Since his move to Cardiff he has developed one of the busiest metabolic bone disease units in the UK. There are four bone clinics each week and open access bone densitometry serviced by two DXA scanners. He is also Director of the Bone Research Unit in the Geriatric Medicine Department of Cardiff University with his main research interests lying in novel methods of bone strength assessment, the bisphosphonate acute phase response, bone loss in patients with cystic fibrosis or COPD, as well as the use of high dose vitamin D in the frail elderly. He is Chairman of the All Wales Osteoporosis Advisory Group and a specialist adviser UK for the National Osteoporosis Society.
Dr Sanjay Suman
Session: What’s new in sarcopenia?
Consultant Physician, Medway NHS Foundation Trust
Dr Sanjay Suman was appointed as Consultant Physician in Elderly Care at Medway NHS Foundation Trust in 2007 after completing higher specialist training in Geriatrics and General Medicine: Cambridge Deanery, East Anglia. He is currently the clinical lead for the Elderly Care Department.

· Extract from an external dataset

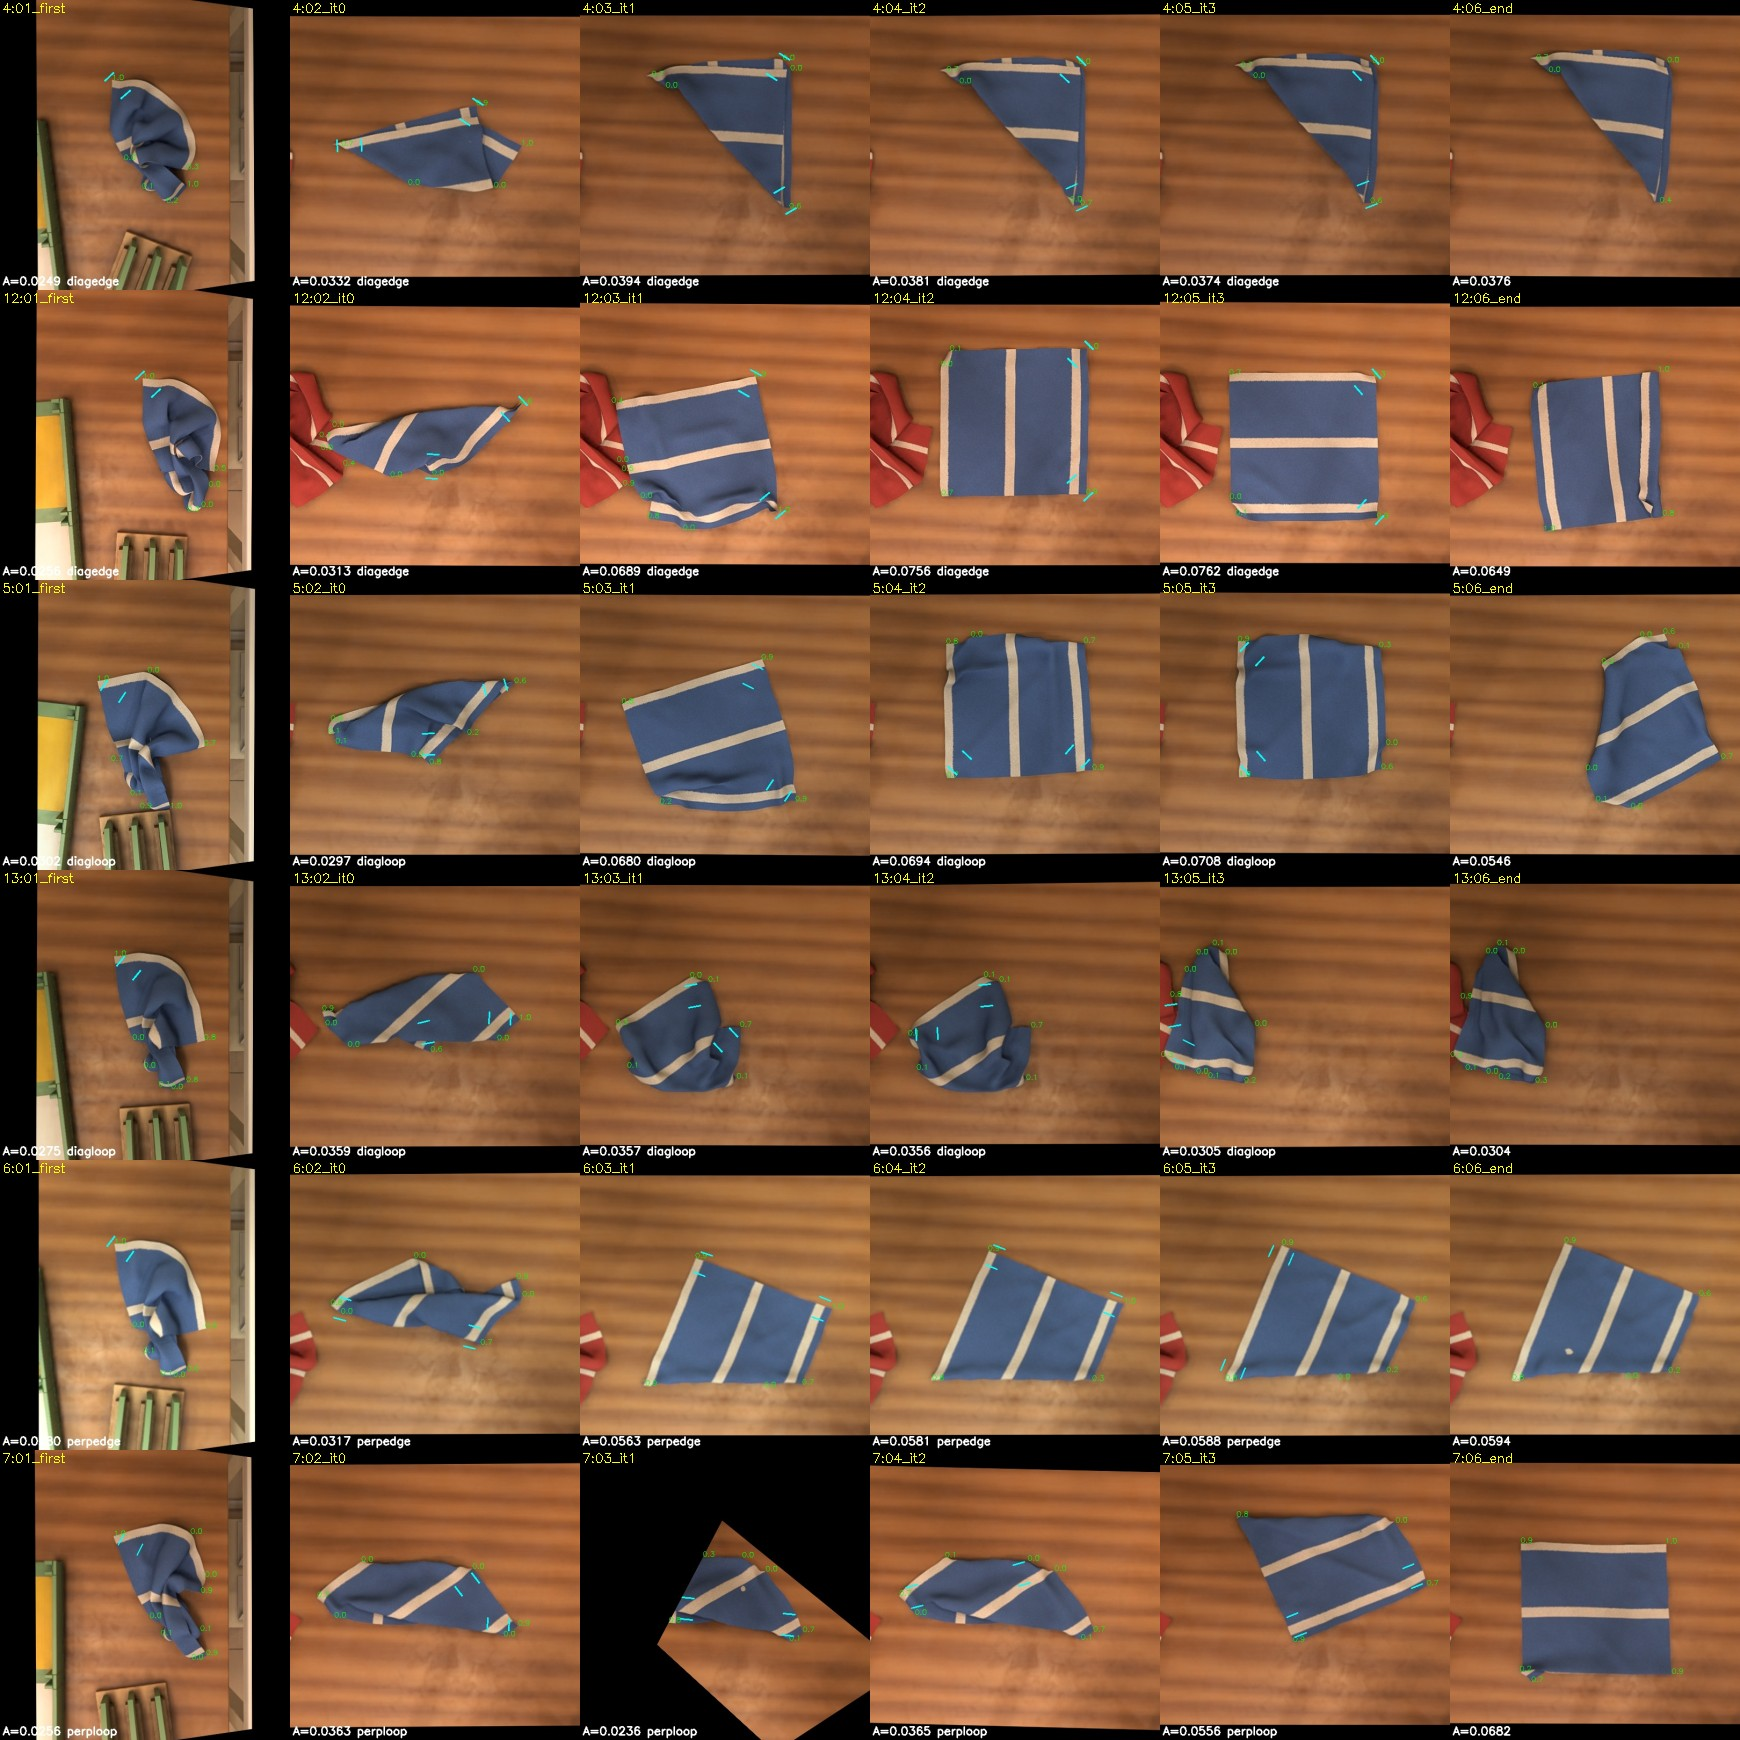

He has been active in developing services in the community (falls and syncope clinic, care home support team) as well as the hospital (Acute Frailty Pathway). His special interests include falls and syncope in the elderly, polypharmacy reduction and education. He has also developed a number of local clinical management guidelines including falls, delirium and constipation management for older patients.
He has been a guest speaker at a number of regional and national educational events.
Professor Cameron Swift
Session: Falls prevention in the frail patient
Emeritus Professor and Consultant Physician, King’s College London and Committee Member Falls Prevention Quality Standard, NICE
Cameron Swift is a physician, geriatrician and clinical pharmacologist, Emeritus Professor of Health Care of the Elderly at King’s College School of Medicine, London, and former President of the British Geriatrics Society (BGS). He served on the NICE Clinical Guideline Development Group (GDG) for Falls Prevention (CG24/161; 2004/2013), and has been Chairman of the NICE GDG, & subsequent Quality Standard Topic Expert Group for Hip Fracture (CG124, QS86) (2011, 2012). He remains involved as an expert member in current updates of NICE guidance (2014) and Quality Standards (2016-17) on both topics.
Previously he kick-started the BGS Special Interest Group on Falls & Bone Health, and as Physician to the DOH External Reference Group for the former England National Service Framework for Older People, he chaired the Working Party for Standard 6 (Falls & Fractures). As a clinical pharmacologist he served for 6 years on the UK Committee on Safety of Medicines and then for 5 more on the Medicines Commission (now both subsumed into the Commission on Human Medicines). The related commitment to a transparent evidence hierarchy as the basis for progress and investment remains a preoccupation.